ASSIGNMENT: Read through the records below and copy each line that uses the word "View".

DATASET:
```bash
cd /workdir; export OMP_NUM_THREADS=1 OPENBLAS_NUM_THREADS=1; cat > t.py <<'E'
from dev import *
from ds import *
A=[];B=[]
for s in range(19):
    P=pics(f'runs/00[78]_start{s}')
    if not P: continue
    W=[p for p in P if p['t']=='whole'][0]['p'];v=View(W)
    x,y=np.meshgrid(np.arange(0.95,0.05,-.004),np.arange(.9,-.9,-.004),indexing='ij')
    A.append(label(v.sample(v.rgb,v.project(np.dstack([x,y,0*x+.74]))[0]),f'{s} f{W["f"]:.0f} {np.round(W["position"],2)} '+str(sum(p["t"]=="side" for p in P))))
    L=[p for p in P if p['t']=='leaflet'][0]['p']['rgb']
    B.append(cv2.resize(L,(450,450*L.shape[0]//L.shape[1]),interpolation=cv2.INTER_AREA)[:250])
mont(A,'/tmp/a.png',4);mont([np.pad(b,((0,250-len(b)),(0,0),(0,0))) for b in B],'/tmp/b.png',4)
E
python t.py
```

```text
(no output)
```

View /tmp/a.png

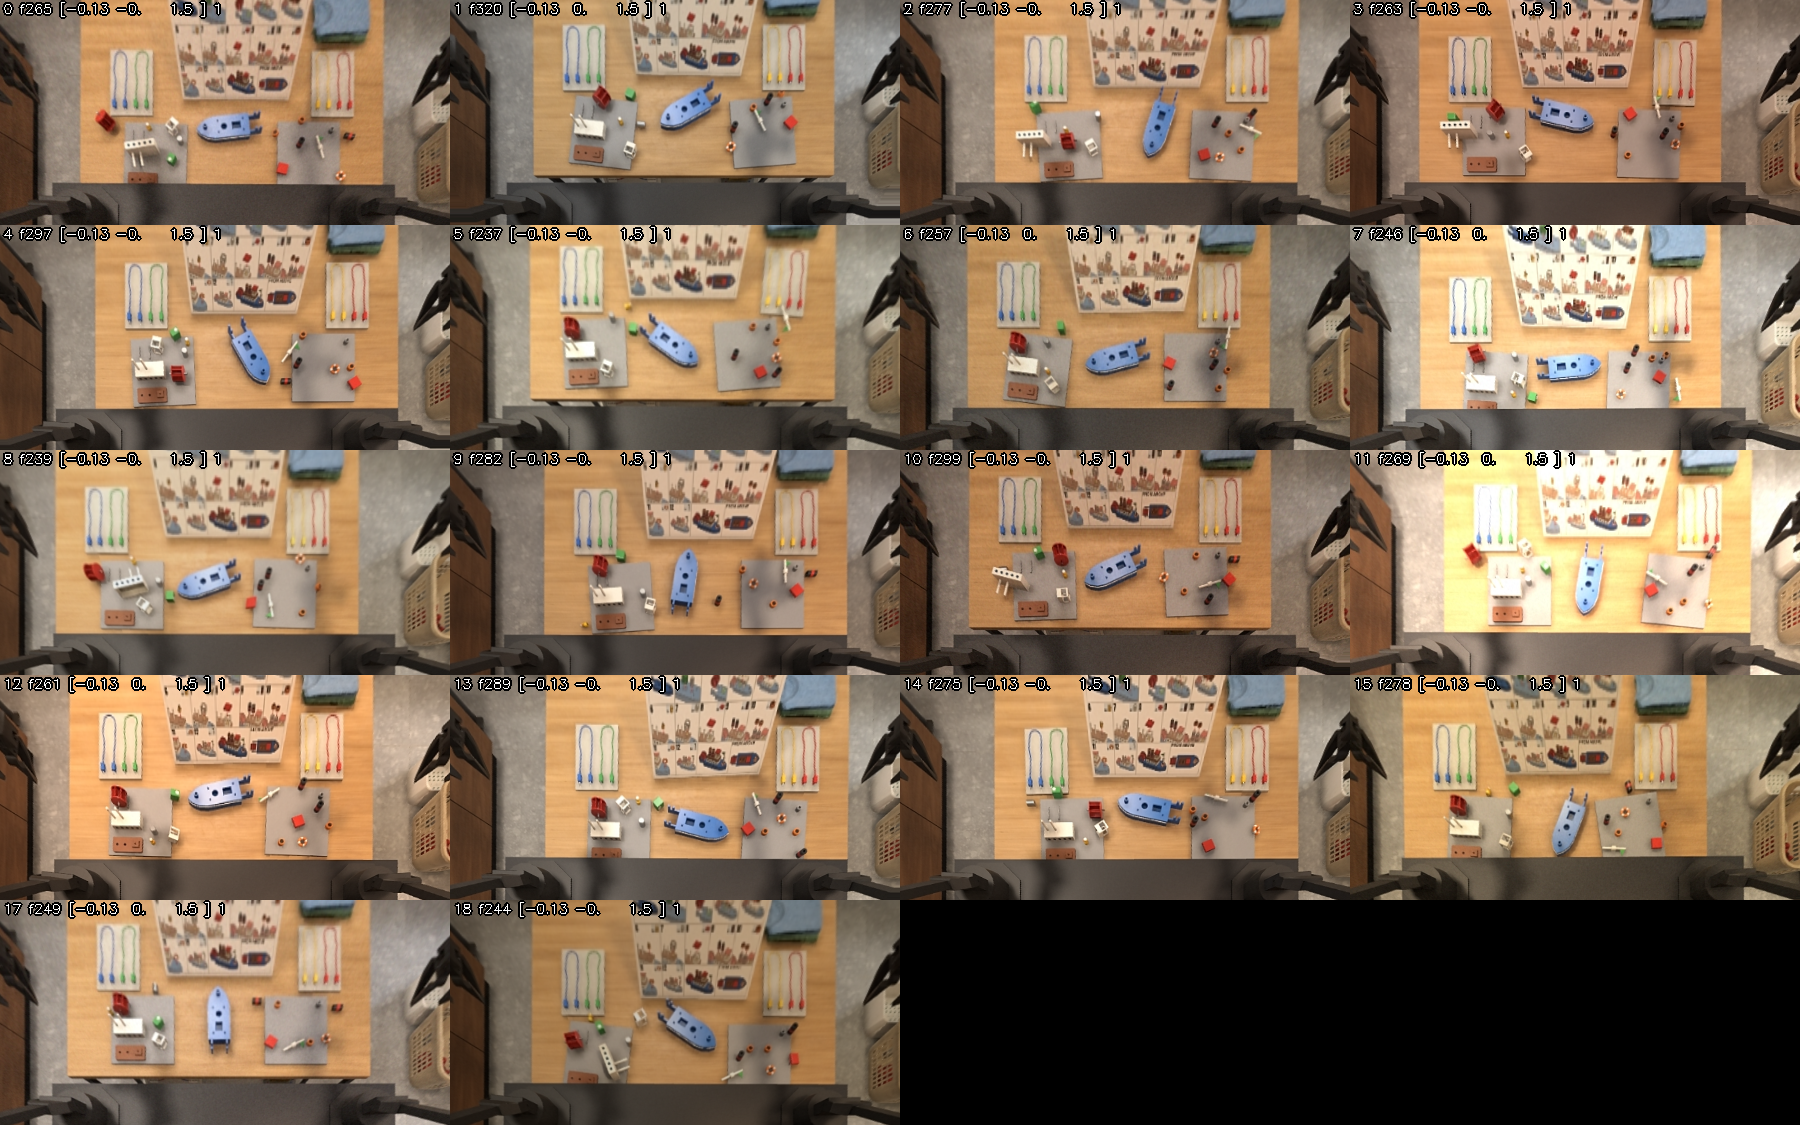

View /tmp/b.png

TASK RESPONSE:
    W=[p for p in P if p['t']=='whole'][0]['p'];v=View(W)
View /tmp/a.png
View /tmp/b.png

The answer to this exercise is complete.